Zhao Lingyun, Heng Hongyan, Xie Qinyuan, Liang Chenghong, Guo Sijia, Zhang Ziyi, Yuan Huijuan
Department of Endocrinology, Zhengzhou University People's Hospital, Zhengzhou, China.
Department of Endocrinology, Henan Provincial Key Medicine Laboratory of Intestinal Microecology and Diabetes, Diabetes Microecology Diagnosis and Treatment and Transformation Engineering Research Center of Henan Province, Henan Provincial People's Hospital, Zhengzhou, China.
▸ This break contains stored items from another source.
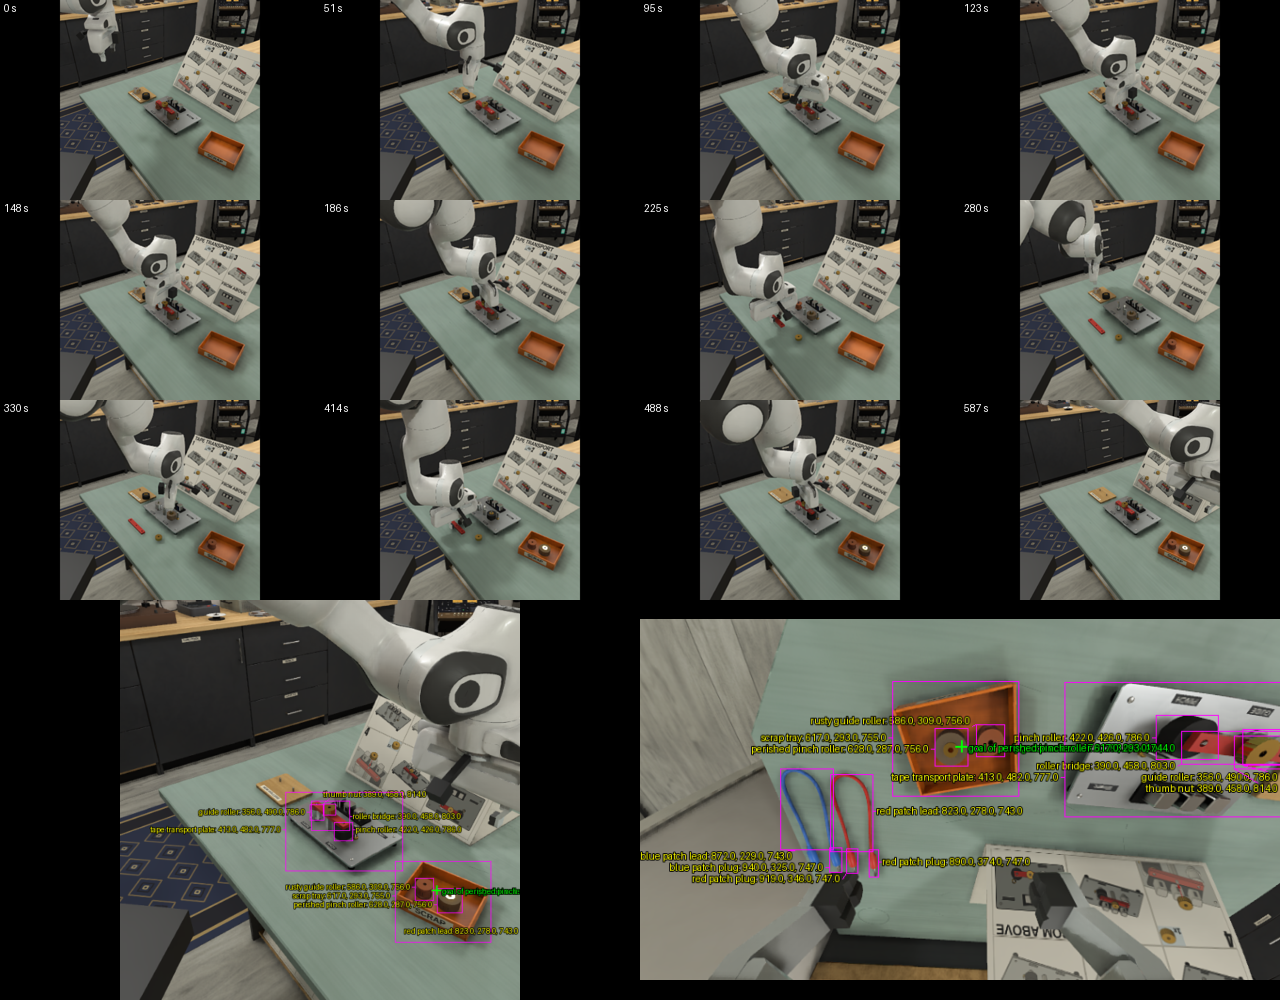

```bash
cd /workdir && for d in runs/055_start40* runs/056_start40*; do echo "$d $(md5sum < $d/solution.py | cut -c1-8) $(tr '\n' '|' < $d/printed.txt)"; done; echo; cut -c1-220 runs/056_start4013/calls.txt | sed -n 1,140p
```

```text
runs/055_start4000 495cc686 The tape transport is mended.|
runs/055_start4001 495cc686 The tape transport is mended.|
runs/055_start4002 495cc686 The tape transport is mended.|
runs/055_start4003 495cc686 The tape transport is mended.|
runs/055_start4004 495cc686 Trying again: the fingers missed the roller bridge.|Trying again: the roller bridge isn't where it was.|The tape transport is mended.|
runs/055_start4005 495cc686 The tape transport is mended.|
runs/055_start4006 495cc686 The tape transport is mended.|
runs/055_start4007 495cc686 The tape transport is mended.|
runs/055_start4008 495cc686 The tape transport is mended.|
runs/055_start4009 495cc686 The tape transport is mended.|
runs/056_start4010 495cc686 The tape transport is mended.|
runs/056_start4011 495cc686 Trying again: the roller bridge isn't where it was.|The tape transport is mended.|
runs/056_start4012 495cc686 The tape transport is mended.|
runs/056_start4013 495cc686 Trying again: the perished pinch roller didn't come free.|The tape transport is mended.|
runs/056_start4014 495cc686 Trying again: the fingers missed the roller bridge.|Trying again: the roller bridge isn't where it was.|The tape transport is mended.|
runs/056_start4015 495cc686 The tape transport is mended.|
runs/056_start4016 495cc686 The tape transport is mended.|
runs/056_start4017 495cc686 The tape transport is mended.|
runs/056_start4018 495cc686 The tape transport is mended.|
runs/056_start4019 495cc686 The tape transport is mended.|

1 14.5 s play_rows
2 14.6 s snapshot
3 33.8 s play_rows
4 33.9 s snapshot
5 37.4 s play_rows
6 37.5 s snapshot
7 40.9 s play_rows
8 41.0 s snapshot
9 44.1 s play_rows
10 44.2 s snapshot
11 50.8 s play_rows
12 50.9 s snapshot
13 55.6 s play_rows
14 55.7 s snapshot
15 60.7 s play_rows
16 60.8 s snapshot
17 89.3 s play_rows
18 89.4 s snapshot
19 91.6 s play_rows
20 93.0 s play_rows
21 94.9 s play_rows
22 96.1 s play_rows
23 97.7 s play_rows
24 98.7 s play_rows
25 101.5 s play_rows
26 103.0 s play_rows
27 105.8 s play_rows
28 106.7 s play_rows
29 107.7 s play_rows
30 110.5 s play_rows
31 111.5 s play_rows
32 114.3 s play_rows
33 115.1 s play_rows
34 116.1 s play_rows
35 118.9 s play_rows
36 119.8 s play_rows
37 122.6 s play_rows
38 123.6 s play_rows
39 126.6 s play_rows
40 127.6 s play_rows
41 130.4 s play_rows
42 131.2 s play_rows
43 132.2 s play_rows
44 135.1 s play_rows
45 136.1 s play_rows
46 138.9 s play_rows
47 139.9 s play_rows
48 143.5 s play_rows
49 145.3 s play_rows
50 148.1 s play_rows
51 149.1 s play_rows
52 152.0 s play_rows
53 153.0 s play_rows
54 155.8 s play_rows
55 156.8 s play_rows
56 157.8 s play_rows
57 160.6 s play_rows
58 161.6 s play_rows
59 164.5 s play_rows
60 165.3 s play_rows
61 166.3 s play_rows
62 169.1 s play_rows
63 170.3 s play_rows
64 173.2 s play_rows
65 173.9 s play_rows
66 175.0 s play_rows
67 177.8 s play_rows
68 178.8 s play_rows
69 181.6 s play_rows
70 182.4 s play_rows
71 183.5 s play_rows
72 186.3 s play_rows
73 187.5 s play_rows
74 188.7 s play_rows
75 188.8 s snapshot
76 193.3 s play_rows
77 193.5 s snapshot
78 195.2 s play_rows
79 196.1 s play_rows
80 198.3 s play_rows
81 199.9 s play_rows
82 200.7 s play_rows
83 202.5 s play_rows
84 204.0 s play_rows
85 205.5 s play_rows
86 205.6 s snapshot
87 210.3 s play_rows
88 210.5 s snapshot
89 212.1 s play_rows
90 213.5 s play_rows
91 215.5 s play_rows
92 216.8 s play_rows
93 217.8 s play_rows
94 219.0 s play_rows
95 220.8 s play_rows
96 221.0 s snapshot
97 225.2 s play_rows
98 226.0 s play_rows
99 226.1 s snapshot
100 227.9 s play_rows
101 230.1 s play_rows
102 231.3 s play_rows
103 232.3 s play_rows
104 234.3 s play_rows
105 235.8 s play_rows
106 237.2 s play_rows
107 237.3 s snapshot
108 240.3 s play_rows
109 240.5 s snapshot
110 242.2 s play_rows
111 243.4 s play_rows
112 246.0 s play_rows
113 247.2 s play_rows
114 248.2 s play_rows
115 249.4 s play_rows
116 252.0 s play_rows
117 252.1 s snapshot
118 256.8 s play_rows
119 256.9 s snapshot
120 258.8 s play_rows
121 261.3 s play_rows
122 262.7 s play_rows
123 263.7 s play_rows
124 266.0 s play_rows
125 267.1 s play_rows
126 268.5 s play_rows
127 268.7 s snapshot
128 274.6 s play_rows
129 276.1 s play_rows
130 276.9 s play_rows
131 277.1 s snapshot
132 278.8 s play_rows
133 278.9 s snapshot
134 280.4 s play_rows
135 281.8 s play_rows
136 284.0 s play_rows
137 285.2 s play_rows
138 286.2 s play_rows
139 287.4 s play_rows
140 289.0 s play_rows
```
Front Endocrinol (Lausanne). 2025 Jun 19;16:1563734. doi: 10.3389/fendo.2025.1563734. eCollection 2025.
To investigate the association between the Glycemic Risk Index (GRI) and carotid intima-media thickness (CIMT) in type 2 diabetes mellitus (T2DM) patients and evaluate the clinical utility of GRI for early vascular risk assessment.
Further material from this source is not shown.